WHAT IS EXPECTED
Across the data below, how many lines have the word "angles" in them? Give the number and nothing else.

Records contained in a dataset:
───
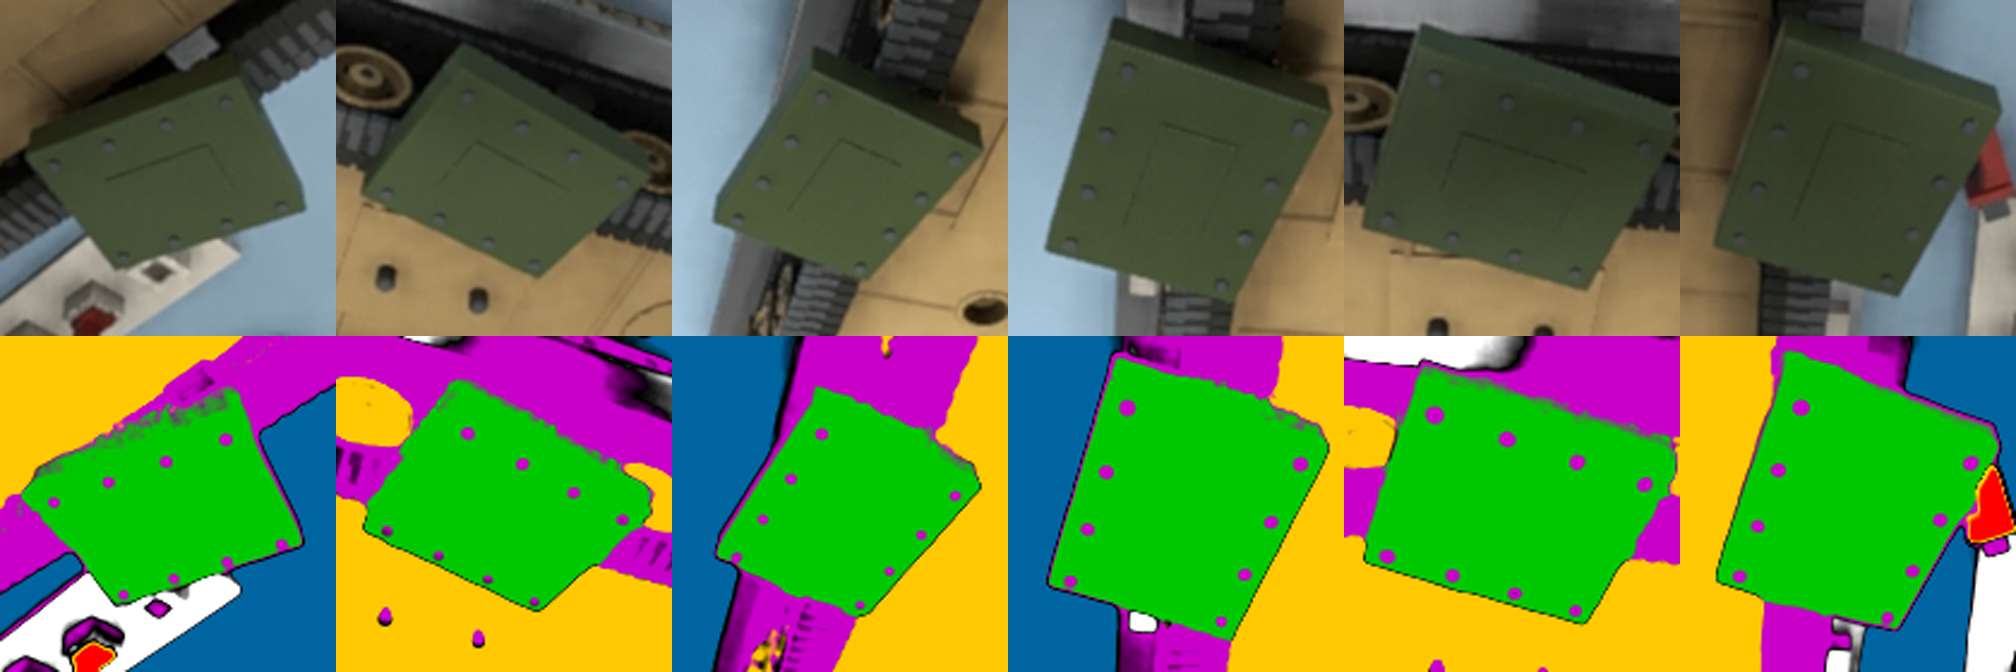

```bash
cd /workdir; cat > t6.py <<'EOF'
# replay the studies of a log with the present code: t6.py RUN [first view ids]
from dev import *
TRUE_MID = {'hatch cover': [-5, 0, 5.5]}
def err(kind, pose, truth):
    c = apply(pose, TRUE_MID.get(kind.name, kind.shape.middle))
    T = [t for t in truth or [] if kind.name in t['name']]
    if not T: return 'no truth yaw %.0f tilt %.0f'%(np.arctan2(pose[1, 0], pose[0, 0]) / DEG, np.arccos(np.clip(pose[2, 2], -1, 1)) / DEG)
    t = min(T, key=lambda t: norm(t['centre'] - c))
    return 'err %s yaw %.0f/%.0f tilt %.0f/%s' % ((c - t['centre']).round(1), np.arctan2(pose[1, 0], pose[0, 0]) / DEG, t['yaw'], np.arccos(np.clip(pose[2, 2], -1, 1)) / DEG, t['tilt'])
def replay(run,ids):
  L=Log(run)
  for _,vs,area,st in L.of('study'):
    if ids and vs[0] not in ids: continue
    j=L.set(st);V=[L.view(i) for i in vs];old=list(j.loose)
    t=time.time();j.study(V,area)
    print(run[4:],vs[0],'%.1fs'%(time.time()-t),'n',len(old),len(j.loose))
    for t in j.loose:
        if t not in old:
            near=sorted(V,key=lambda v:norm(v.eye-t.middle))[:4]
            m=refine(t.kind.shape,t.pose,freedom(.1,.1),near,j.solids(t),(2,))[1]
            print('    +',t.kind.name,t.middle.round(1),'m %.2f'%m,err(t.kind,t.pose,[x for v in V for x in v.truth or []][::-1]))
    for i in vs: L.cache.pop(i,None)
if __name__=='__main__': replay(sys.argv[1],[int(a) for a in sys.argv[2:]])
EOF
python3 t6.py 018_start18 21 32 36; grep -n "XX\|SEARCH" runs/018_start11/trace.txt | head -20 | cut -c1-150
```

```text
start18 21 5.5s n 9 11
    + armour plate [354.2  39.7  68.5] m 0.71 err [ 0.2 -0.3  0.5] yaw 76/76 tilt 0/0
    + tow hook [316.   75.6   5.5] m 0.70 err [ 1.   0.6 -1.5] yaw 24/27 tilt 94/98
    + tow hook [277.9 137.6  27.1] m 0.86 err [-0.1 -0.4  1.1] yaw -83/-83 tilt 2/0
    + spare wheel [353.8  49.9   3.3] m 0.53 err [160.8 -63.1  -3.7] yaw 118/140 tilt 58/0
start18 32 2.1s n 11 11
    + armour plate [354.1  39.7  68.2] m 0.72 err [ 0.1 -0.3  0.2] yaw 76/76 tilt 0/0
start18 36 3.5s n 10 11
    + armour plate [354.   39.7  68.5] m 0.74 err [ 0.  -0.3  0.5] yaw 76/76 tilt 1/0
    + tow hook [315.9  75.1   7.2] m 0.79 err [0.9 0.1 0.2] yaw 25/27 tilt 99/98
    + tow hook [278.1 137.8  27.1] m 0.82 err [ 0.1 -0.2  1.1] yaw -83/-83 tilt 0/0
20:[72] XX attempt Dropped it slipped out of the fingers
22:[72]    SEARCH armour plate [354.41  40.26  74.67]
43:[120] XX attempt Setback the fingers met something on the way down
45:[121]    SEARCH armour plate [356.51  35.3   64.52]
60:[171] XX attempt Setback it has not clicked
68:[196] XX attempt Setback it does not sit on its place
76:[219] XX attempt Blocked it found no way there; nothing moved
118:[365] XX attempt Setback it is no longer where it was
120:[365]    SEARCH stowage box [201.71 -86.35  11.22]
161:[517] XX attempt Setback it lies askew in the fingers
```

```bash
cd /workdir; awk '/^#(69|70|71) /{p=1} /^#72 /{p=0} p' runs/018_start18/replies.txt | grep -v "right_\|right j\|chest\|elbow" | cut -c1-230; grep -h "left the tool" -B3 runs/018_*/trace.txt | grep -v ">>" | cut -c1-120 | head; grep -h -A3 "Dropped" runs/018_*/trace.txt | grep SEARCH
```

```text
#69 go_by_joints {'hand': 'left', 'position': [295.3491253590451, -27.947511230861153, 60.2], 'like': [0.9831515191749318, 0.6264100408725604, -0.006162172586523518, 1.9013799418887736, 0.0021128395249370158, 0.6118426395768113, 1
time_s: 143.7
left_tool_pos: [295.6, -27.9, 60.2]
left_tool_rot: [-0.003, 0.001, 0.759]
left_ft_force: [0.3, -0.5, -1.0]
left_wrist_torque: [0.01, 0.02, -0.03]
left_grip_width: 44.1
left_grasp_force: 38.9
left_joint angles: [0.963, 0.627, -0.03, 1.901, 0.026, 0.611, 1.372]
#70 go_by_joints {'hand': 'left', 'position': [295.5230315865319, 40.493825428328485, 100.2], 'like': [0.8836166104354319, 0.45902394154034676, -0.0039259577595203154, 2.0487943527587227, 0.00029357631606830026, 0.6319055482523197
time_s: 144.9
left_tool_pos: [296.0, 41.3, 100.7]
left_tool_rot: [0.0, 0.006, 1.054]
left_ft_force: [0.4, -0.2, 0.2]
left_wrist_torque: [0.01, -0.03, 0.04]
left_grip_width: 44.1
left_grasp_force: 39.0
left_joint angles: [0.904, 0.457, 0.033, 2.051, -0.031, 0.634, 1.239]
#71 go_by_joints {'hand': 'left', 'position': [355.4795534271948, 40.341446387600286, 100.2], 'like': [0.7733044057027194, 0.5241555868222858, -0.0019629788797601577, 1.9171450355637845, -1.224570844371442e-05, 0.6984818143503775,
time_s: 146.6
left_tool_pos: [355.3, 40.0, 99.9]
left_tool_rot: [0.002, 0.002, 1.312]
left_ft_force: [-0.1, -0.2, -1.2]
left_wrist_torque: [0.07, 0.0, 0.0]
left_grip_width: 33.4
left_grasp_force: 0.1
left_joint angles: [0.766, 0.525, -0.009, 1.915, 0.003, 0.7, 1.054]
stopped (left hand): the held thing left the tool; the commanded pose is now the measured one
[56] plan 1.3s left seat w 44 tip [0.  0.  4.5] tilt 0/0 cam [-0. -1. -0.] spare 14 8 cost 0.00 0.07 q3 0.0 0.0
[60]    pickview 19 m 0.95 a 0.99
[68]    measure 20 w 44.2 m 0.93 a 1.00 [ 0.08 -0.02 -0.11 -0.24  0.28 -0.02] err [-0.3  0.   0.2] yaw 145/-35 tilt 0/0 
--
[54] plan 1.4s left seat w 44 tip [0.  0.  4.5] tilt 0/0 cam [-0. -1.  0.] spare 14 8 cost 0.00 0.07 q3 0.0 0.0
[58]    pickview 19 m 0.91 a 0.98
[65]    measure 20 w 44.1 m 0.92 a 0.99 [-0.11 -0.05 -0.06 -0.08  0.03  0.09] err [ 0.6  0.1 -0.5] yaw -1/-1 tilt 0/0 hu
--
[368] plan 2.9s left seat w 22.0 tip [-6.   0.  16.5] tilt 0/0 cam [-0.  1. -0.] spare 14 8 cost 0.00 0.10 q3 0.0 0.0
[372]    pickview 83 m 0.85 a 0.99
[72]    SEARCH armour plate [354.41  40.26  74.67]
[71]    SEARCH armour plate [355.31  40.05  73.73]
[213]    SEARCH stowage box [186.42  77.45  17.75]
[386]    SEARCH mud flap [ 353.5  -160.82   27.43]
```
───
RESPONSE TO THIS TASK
3